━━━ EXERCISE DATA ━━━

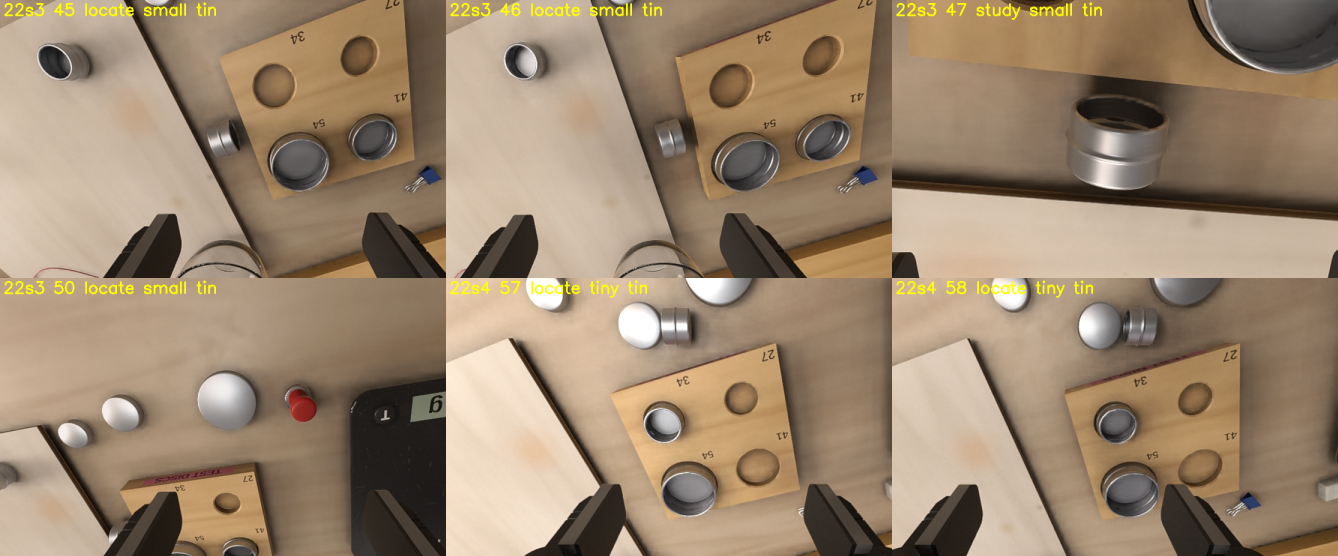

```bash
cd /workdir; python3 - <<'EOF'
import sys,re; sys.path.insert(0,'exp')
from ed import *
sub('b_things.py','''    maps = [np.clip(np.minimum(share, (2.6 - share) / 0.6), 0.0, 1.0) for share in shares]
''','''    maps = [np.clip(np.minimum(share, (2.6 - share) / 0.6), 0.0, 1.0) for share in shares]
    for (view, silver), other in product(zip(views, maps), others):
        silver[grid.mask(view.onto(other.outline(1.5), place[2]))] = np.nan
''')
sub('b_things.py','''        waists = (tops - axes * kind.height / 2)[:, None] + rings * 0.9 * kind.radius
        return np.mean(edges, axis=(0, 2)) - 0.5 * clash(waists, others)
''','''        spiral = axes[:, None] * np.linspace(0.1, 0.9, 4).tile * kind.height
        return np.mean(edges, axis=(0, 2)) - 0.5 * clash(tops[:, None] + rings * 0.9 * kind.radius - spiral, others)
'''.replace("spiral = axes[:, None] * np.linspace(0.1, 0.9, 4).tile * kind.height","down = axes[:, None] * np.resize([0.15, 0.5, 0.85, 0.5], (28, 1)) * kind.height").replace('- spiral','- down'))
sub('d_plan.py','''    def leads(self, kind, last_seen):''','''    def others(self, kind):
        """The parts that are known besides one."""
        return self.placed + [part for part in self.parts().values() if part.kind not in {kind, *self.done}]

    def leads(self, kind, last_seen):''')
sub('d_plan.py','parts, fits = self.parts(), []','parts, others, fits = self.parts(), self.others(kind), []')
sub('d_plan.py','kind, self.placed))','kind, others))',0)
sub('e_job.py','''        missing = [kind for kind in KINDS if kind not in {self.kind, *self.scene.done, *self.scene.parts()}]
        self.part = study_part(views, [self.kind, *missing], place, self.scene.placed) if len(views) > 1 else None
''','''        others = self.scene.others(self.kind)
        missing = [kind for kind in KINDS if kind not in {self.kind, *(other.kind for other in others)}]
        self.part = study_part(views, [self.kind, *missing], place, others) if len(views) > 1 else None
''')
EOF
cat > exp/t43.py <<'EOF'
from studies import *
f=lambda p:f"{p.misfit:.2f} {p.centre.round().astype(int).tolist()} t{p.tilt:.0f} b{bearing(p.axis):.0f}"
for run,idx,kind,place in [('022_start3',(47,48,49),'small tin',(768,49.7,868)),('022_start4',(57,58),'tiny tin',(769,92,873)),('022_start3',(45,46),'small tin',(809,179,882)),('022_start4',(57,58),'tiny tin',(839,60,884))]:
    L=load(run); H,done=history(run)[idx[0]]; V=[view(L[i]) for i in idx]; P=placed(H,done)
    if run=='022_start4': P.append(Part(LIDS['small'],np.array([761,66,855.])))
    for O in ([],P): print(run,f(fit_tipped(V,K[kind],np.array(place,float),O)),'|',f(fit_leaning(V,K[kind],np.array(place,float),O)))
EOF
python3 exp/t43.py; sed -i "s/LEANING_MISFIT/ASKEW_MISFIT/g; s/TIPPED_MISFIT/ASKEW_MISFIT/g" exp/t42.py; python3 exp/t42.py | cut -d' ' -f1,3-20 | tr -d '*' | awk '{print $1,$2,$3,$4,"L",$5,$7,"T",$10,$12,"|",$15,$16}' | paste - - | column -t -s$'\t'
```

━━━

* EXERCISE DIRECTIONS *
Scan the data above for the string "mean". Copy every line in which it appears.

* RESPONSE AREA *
        return np.mean(edges, axis=(0, 2)) - 0.5 * clash(waists, others)
        return np.mean(edges, axis=(0, 2)) - 0.5 * clash(tops[:, None] + rings * 0.9 * kind.radius - spiral, others)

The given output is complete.